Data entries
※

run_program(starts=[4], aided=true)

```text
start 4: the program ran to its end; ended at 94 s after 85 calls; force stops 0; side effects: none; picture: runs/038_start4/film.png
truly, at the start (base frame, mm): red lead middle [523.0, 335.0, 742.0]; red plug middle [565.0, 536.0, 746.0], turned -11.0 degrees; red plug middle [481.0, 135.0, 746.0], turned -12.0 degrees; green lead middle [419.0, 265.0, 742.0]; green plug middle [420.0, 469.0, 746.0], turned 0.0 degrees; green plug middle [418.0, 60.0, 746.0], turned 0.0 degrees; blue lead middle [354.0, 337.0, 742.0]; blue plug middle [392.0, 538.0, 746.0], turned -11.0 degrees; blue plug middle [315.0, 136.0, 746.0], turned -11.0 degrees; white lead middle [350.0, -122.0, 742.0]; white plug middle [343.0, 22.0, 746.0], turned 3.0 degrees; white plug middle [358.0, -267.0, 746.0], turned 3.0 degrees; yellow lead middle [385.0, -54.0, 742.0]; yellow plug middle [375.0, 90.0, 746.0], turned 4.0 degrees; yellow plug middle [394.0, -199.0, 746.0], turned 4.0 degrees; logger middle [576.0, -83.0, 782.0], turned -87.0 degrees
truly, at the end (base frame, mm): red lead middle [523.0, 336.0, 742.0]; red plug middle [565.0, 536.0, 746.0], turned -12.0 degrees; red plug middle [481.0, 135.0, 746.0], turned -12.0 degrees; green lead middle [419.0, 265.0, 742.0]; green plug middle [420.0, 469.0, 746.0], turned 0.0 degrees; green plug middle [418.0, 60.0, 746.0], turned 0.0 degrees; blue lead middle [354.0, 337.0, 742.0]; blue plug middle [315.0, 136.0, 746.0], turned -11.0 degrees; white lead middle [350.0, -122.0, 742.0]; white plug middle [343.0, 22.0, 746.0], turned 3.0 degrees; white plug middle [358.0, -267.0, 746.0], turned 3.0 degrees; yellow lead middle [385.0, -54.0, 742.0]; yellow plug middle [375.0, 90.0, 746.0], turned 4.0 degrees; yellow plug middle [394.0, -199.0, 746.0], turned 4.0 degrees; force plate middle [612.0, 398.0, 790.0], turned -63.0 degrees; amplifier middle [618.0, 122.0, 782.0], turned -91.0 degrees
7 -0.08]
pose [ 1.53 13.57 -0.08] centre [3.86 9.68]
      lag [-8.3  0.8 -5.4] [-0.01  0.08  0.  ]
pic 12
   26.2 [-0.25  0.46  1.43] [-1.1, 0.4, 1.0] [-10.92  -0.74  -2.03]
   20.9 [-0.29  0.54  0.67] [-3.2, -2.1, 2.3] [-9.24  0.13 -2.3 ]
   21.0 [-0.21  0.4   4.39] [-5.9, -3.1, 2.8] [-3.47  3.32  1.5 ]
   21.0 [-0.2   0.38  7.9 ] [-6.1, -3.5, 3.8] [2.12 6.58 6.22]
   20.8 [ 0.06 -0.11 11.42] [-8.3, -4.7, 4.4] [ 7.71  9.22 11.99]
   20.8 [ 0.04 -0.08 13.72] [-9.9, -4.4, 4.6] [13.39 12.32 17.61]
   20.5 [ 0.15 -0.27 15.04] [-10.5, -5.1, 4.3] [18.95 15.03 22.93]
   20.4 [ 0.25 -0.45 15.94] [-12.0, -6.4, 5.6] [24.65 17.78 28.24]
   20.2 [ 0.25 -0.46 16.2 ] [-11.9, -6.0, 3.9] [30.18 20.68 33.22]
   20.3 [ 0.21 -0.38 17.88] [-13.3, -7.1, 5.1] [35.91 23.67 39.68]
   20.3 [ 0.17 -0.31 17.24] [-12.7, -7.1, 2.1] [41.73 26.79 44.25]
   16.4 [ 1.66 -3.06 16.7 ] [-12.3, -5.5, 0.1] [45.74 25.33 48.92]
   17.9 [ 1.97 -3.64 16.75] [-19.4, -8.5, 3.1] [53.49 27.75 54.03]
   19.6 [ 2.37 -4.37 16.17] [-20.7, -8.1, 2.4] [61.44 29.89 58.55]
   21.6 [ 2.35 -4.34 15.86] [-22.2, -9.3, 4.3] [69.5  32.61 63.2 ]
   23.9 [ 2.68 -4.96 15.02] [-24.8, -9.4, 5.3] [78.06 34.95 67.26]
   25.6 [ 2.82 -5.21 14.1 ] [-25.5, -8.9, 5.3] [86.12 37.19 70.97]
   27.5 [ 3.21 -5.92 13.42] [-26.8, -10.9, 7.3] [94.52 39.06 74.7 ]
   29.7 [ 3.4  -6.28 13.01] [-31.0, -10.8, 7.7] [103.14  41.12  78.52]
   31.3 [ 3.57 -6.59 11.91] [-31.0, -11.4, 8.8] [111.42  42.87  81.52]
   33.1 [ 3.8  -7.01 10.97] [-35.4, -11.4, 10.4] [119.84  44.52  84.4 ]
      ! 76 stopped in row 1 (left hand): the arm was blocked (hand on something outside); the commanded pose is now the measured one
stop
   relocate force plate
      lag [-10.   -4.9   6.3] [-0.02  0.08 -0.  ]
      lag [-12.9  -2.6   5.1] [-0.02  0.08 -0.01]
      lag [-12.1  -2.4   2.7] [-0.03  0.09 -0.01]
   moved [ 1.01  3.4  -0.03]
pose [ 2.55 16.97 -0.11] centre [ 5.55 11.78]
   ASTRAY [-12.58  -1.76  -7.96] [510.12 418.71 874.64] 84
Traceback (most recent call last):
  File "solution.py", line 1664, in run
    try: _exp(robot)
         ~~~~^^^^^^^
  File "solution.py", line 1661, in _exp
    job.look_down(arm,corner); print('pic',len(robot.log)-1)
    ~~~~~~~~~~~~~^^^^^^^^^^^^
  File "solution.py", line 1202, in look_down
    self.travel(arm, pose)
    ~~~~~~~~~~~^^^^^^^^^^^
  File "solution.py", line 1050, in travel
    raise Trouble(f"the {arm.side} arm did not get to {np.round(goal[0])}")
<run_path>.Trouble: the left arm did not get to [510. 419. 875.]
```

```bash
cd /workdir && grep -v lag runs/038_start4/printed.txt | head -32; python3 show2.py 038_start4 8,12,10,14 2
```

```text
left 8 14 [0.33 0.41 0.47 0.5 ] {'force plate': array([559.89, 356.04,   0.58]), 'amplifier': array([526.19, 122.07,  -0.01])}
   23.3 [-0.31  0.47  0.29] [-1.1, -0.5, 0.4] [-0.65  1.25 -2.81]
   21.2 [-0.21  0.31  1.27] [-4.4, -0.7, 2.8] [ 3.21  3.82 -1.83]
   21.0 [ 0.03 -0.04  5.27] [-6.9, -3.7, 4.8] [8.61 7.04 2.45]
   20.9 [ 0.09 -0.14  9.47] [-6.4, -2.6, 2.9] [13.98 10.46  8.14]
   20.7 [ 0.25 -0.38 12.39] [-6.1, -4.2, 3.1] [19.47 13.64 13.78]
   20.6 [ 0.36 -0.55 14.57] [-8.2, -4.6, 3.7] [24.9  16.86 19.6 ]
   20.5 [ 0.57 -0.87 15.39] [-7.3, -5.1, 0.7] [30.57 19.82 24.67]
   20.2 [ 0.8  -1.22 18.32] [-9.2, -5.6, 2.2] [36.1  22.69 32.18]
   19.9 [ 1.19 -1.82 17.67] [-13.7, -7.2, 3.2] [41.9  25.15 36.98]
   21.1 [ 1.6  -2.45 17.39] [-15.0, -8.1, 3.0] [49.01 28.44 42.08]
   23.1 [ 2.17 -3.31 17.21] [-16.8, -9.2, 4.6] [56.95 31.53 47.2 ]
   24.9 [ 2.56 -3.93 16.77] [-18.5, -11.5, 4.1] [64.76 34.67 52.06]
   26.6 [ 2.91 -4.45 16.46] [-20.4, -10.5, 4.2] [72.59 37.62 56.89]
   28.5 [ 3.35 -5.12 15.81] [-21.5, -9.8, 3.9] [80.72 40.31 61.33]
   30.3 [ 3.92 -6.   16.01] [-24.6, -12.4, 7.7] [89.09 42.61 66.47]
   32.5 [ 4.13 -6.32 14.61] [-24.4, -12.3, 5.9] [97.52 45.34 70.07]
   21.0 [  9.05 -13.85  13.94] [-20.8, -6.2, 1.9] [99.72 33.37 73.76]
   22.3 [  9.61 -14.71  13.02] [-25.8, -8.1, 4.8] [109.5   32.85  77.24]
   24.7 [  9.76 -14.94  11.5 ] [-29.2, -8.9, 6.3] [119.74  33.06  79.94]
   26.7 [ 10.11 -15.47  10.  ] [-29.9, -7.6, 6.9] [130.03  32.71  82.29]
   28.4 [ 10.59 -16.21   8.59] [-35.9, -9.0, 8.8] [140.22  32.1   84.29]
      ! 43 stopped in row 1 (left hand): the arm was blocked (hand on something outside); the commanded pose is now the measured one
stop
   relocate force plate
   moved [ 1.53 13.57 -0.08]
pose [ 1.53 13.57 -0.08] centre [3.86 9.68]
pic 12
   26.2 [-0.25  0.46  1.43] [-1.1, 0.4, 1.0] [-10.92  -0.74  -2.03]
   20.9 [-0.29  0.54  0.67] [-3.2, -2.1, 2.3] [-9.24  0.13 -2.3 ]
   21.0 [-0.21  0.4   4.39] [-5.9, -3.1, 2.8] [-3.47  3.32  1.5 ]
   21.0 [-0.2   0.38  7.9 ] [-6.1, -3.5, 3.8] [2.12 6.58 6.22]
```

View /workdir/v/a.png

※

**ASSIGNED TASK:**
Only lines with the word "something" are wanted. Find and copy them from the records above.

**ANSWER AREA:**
      ! 76 stopped in row 1 (left hand): the arm was blocked (hand on something outside); the commanded pose is now the measured one
      ! 43 stopped in row 1 (left hand): the arm was blocked (hand on something outside); the commanded pose is now the measured one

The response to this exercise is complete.